The governor of the state of New York, Kathy Hochul, has declared a state of emergency in the face of the sudden floods derived from ‘Ida’, while the mayor of the city, Bill de Blasio, also declared an emergency. In Central Park, the recorded rainfall has broken the previous record, dating from 1927, and several areas of the city have been submerged under water.

In subsequent statements, De Blasio lamented that the public “is going through hell” after the passage of the storm. In the same way, he has considered ‘Ida’ as a “wake-up call” and has indicated that the authorities have to modify the way they approach “the abruptness, the brutality” of the current storms.

De Blasio has insisted that ‘Ida’ is “a terrible storm, unlike anything we have seen before” and has thanked the rescue personnel for their work.

Transportation services have been practically paralyzed in some areas of the Northeast. At Newark airport alone, more than 300 flights have been canceled, with massive cancellations also in the case of JFK and La Guardia airfields in New York.

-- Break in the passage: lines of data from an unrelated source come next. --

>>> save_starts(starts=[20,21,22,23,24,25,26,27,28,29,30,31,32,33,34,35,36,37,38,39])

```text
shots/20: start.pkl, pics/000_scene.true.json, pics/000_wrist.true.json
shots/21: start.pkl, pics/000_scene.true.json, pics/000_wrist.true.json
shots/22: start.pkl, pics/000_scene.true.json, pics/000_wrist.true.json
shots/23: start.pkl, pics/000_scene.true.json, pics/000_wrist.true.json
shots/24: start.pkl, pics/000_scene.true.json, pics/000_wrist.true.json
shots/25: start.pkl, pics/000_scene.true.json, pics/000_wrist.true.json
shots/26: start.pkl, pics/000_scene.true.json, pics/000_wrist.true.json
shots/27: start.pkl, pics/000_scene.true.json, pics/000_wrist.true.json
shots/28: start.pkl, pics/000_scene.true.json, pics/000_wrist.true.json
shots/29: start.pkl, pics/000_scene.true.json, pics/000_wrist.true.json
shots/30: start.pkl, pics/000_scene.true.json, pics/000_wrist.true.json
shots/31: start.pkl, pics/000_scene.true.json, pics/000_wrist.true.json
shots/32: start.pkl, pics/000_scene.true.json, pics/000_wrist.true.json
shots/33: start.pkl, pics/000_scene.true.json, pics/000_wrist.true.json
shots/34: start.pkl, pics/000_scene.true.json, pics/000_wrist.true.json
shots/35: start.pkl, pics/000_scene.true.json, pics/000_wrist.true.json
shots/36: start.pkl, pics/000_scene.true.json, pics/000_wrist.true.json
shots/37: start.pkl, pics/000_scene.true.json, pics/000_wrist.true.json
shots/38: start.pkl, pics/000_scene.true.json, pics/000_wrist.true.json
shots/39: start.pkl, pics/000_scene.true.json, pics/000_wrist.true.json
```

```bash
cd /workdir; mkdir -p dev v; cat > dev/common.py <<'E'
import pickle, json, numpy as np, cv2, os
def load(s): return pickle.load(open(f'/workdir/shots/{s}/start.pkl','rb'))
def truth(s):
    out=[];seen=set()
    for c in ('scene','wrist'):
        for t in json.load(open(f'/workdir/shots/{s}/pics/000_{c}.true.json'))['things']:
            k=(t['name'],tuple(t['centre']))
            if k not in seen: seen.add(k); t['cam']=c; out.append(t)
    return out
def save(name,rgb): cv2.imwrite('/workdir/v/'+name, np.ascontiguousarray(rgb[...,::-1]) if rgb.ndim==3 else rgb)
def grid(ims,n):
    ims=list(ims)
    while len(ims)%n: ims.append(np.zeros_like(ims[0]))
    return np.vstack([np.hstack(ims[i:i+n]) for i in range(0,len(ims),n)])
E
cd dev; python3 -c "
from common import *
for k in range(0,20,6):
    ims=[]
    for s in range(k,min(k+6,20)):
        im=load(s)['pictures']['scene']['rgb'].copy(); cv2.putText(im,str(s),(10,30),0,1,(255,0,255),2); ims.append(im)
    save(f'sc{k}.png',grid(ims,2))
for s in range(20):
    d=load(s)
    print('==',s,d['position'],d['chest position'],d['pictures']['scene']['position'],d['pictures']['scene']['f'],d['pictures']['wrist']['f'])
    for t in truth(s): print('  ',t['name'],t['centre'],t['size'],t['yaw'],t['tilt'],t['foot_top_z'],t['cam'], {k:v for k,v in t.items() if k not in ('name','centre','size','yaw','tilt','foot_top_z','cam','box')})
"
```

Similarly, Connecticut has declared a state of emergency in order to respond to the floods caused by ‘Ida’. The governor of the state, Ned Lamont, has signed a declaration to provide emergency management services with “the necessary tools to help in the affected areas,” he said in a statement.

The havoc in New York and New Jersey has led United Nations Secretary General António Guterres to be “deeply saddened by the lives lost and the damage caused by the devastating and unprecedented climatic events.”